The embodiments shown and described above are exemplary. Many details are often found in the art and, therefore, many such details are neither shown nor described herein. It is not claimed that all of the details, parts, elements, or steps described and shown were invented herein. Even though numerous characteristics and advantages of the present inventions have been described in the drawings and accompanying text, the description is illustrative only. Changes may be made in the details, especially in matters of shape, size, and arrangement of the parts within the principles of the inventions to the full extent indicated by the broad meaning of the terms of the attached claims. The description and drawings of the specific embodiments herein do not point out what an infringement of this patent would be, but rather provide an example of how to use and make the invention. Likewise, the abstract is neither intended to define the invention, which is measured by the claims, nor is it intended to be limiting as to the scope of the invention in any way.

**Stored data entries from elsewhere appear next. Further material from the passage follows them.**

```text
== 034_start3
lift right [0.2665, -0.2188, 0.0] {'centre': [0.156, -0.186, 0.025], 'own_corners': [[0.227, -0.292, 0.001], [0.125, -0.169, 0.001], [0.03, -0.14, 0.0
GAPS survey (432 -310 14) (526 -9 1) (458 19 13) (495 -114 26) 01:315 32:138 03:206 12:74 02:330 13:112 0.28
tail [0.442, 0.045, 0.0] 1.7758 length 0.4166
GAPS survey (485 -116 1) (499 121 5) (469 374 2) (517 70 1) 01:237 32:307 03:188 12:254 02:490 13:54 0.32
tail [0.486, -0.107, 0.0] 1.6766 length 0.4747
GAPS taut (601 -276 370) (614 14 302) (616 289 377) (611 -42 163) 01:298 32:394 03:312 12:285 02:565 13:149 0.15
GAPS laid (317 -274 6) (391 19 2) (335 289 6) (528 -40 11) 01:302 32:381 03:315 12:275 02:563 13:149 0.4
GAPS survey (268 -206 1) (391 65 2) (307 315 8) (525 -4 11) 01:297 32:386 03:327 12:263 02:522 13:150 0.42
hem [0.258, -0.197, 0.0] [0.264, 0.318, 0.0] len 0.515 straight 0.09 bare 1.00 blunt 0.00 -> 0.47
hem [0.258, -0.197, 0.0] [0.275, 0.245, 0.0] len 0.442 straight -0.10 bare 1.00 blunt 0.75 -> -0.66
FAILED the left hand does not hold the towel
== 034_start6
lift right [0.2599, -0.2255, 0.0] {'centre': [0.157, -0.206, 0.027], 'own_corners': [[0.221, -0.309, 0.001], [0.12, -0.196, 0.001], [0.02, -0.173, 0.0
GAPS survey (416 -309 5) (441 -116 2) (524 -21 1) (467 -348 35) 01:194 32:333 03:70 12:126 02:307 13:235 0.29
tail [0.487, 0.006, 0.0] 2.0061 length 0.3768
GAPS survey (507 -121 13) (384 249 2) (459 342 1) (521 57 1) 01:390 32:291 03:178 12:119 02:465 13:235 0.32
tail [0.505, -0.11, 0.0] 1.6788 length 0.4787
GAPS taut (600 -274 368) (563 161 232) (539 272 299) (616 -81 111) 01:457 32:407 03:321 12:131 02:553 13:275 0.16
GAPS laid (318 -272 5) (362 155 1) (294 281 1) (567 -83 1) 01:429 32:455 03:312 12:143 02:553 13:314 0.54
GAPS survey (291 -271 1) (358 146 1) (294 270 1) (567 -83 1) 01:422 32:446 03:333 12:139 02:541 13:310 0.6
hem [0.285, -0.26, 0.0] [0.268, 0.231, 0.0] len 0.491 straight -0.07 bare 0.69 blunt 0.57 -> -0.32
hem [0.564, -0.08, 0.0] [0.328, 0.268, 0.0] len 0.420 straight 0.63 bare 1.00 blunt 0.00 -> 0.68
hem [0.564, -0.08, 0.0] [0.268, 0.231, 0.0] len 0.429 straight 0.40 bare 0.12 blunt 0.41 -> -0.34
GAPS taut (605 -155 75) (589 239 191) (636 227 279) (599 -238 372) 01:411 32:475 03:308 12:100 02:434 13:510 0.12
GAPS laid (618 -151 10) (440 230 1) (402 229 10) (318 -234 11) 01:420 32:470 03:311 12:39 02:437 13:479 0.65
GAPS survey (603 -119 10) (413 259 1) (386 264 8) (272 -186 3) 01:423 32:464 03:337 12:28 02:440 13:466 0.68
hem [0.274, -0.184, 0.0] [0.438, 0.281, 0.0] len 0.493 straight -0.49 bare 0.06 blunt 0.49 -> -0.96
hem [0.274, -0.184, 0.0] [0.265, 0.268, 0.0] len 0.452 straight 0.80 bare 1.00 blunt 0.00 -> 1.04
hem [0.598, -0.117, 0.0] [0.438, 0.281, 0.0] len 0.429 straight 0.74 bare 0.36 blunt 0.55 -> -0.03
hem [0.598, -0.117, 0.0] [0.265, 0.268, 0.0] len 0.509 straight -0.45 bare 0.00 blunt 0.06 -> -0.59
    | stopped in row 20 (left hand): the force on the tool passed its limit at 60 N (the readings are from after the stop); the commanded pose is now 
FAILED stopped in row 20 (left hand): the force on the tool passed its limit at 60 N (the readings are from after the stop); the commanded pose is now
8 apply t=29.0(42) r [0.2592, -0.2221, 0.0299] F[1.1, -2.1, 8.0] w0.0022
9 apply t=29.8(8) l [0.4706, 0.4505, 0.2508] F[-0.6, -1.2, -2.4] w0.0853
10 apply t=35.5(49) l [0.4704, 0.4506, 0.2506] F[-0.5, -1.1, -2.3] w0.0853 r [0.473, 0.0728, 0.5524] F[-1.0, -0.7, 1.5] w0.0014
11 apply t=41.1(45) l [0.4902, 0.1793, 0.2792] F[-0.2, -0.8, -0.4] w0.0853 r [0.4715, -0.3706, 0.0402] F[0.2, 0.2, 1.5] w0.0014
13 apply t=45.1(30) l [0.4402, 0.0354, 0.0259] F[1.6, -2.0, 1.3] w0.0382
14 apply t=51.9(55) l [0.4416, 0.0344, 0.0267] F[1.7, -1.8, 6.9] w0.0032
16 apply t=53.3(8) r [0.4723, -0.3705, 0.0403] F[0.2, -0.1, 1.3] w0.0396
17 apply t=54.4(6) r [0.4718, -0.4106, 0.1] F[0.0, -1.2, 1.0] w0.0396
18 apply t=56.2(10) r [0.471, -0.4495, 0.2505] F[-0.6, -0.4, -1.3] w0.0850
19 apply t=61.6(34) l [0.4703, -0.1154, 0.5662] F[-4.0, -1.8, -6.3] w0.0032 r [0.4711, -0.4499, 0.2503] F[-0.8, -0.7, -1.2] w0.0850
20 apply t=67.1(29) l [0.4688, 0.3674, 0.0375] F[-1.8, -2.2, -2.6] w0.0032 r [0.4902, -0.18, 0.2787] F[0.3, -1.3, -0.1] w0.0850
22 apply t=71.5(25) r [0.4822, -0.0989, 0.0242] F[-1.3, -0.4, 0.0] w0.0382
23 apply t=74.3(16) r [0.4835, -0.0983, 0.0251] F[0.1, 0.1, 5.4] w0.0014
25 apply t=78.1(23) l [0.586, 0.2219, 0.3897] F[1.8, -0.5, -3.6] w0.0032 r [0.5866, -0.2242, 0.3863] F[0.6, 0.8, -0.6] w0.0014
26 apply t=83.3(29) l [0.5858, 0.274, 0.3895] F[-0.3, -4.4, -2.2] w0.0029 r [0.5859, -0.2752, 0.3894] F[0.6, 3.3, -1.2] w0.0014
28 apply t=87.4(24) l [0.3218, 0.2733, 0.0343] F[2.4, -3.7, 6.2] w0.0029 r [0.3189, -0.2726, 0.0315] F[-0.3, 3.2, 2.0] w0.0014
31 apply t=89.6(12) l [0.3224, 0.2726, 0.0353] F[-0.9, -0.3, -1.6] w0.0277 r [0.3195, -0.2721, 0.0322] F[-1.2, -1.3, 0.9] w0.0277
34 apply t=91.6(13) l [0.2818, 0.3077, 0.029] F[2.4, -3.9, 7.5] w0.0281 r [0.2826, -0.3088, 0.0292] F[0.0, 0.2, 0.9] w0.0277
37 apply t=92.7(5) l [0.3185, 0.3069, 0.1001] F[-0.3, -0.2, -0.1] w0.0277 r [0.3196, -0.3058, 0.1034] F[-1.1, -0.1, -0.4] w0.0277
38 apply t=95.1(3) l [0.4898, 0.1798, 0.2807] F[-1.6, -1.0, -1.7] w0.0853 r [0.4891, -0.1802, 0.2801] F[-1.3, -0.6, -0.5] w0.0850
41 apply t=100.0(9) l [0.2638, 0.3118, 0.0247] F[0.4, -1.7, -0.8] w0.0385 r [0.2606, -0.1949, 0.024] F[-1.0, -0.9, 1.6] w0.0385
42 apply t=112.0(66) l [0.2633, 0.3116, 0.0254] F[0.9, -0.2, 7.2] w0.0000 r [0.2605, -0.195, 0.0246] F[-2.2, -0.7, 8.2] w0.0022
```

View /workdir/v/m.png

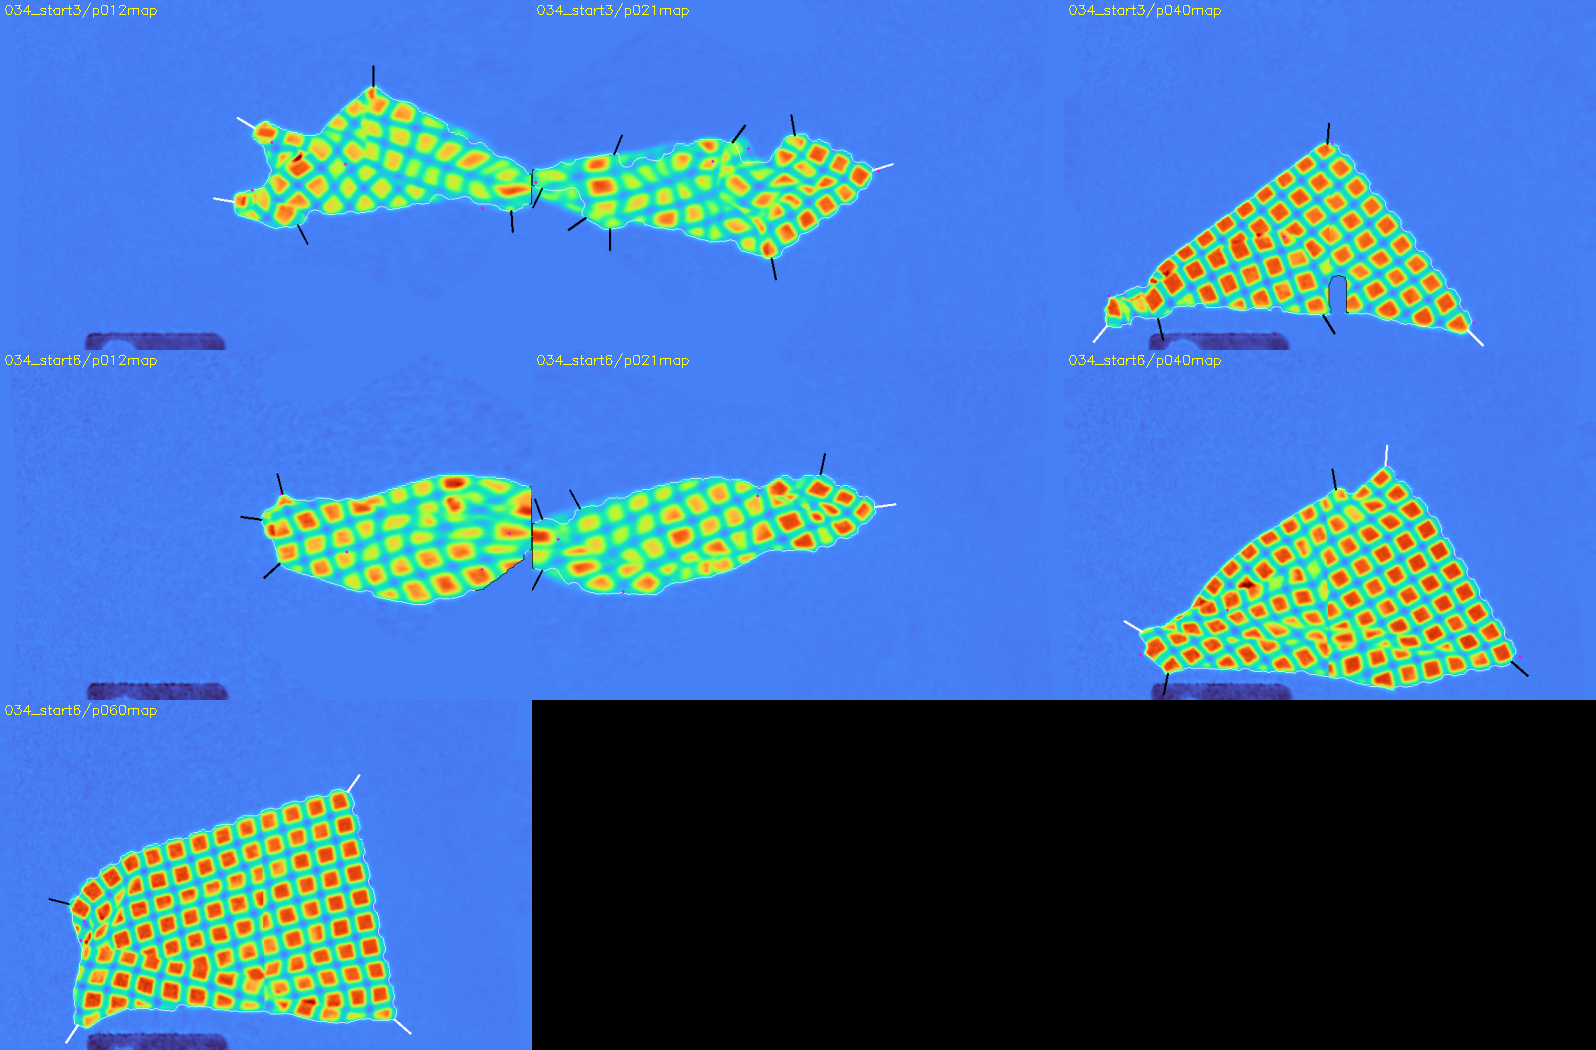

Rather, the limits of the invention and the bounds of the patent protection are measured by and defined in the following claims.

Claims

1. An accessible pedestrian pushbutton station for use with a signal control assembly, the pushbutton station comprising:

a housing having a front that includes a plunger space;

a push button assembly supported in the housing, the pushbutton assembly comprising: a plunger mounted in the plunger space for axial movement between a neutral position and an engaged position, the plunger comprising: a plunger head having a front and a rear; a stem extending inwardly into the plunger space from the rear of the plunger head and terminating in a free end, the stem having a longitudinal axis; and a stem bumper attached to the free end of the stem; a piezo bender supported in the housing and positioned a distance laterally from the stem bumper, wherein the piezo bender is operatively connectable to the signal control assembly; a pressure transfer member comprising: a stem bumper contact point that is axially aligned with and supported a distance from the stem bumper so that axial movement of the plunger into the engaged position causes the stem bumper to press on the stem bumper contact point; and an offset bumper supported a distance laterally from the stem bumper contact point and axially aligned with and supported a distance from the piezo bender; wherein pressure from the stem bumper on the stem bumper contact point is transferred to the offset bumper to cause the offset bumper to actuate the piezo bender.

2. The accessible pedestrian pushbutton station of claim 1 wherein the plunger is resiliently mounted for reciprocal axial movement.

3. The accessible pedestrian pushbutton station of claim 2 wherein the pressure transfer member is configured so that, when the plunger is moved to the engaged position, the pressure exerted by the stem bumper on the stem bumper contact point will cause the offset bumper to move axially a greater distance than the stem bumper contact point.

4. The accessible pedestrian pushbutton station of claim 3 wherein the pressure transfer member comprises an elongate spring actuator having a first end and a second end, wherein the offset bumper is supported on the second end.

5. The accessible pedestrian pushbutton station of claim 4 wherein the pressure transfer member further comprises a spine, wherein the spring actuator projects transversely from the spine.

6. The accessible pedestrian pushbutton station of claim 5 wherein the pressure transfer member further comprises first and second side projections, one extending from the spine on each side of the spring actuator and being generally parallel thereto.

7. The accessible pedestrian pushbutton station of claim 6 wherein the housing further comprises a strain relief cover defining an annular piezo support shoulder configured to contain the piezo bender, wherein each of the side projections on the pressure transfer member has a free end with a mounting tab thereon, wherein the pressure transfer member further comprises a mounting tab on the spine, and wherein the strain relief cover comprises slots for receiving the mounting tabs on the spine and the side projections, whereby the spring actuator is suspended between the stem bumper and the piezo bender.